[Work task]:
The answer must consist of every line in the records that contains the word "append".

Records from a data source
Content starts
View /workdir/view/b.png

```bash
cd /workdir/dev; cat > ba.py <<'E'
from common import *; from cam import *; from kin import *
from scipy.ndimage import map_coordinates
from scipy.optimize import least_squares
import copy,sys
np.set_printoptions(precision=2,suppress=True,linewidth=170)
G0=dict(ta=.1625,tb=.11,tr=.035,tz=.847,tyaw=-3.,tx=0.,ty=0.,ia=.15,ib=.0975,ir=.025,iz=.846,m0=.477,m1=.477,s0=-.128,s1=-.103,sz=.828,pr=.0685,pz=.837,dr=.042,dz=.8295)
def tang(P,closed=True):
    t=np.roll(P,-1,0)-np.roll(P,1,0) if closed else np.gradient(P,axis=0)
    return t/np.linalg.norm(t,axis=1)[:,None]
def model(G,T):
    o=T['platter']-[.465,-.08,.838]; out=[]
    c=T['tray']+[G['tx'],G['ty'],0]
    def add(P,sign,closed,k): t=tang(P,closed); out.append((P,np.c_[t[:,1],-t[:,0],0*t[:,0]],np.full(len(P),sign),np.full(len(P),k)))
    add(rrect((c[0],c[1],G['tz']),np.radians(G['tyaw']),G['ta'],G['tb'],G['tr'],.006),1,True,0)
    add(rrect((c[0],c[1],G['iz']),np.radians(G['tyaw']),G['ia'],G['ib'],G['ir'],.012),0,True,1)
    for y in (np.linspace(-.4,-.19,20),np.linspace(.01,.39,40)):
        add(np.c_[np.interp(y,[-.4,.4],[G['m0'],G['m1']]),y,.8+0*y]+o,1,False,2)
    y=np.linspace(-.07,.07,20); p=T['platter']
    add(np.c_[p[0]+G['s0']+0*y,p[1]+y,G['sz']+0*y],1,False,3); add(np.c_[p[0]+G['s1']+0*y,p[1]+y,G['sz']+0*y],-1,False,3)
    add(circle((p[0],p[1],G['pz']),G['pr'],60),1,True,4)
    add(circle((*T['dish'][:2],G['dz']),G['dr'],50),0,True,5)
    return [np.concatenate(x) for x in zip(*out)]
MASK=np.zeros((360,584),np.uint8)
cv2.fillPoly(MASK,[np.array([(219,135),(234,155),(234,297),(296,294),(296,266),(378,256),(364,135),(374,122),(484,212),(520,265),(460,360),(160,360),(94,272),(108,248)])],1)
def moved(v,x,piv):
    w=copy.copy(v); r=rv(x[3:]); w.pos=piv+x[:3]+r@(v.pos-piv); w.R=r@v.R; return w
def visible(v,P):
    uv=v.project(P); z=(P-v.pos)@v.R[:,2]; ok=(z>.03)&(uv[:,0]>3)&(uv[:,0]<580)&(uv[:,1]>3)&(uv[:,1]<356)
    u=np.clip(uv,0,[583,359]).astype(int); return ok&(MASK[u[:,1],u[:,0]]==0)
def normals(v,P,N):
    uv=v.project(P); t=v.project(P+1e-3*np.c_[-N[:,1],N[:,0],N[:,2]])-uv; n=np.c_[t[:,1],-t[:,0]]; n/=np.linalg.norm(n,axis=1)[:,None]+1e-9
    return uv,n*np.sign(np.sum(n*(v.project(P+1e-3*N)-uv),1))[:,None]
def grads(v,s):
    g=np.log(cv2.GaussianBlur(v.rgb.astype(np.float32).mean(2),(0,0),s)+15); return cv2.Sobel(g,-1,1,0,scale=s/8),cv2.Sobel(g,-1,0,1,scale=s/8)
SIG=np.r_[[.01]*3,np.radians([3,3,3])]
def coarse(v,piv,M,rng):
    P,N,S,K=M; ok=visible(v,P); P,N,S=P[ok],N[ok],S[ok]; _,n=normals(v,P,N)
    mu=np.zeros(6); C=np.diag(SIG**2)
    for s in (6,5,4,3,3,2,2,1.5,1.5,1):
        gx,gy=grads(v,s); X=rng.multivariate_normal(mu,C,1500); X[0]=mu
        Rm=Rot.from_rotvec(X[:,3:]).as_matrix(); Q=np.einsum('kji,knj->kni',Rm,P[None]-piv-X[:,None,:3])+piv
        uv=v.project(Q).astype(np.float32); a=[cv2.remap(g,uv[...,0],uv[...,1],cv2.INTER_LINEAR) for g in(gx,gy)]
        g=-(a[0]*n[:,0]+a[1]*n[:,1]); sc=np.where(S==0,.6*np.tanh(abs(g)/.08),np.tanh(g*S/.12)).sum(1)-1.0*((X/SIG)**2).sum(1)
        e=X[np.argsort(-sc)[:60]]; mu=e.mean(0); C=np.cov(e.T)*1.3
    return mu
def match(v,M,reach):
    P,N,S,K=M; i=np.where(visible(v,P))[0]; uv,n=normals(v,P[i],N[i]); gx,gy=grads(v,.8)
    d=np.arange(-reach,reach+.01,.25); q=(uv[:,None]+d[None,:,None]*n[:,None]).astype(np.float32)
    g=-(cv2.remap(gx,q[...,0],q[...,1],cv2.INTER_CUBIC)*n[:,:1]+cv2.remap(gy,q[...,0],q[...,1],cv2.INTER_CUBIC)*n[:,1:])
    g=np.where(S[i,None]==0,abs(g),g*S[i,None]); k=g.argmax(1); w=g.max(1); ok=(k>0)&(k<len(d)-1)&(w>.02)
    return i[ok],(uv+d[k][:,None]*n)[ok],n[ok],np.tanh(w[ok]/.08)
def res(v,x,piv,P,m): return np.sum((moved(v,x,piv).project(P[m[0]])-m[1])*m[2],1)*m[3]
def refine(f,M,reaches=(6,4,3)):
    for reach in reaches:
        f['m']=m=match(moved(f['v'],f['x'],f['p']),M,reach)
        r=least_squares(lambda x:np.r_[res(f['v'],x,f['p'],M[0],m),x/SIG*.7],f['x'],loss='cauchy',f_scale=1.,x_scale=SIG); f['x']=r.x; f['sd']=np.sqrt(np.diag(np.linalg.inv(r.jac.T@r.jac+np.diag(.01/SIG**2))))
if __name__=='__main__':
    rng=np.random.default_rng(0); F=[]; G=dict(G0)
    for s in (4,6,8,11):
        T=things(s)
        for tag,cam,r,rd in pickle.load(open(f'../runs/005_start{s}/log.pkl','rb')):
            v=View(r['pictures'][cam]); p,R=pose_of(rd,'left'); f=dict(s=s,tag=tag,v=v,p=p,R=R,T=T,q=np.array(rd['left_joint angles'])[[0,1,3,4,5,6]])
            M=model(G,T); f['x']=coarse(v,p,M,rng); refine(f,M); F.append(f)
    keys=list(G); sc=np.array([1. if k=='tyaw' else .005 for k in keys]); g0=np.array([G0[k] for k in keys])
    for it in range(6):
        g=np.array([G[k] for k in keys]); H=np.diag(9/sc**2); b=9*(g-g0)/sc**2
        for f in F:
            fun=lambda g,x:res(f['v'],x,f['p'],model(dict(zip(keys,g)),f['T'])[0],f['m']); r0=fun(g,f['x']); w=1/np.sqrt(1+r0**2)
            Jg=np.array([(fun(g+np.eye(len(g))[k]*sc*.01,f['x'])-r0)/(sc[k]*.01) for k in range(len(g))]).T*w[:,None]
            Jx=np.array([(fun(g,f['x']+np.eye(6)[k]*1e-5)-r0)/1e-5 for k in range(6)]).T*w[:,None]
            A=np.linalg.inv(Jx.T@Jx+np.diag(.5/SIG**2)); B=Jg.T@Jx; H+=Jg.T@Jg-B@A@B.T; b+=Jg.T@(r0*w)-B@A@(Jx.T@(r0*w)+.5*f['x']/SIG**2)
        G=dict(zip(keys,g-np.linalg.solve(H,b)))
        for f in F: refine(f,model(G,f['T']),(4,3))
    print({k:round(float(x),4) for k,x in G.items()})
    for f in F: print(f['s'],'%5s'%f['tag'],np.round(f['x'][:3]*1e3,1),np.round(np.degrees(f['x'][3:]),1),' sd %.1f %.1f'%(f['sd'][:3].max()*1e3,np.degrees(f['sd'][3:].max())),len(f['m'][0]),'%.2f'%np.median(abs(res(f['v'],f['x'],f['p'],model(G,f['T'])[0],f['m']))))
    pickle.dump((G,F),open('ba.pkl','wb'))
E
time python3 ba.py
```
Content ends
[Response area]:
    def add(P,sign,closed,k): t=tang(P,closed); out.append((P,np.c_[t[:,1],-t[:,0],0*t[:,0]],np.full(len(P),sign),np.full(len(P),k)))
            M=model(G,T); f['x']=coarse(v,p,M,rng); refine(f,M); F.append(f)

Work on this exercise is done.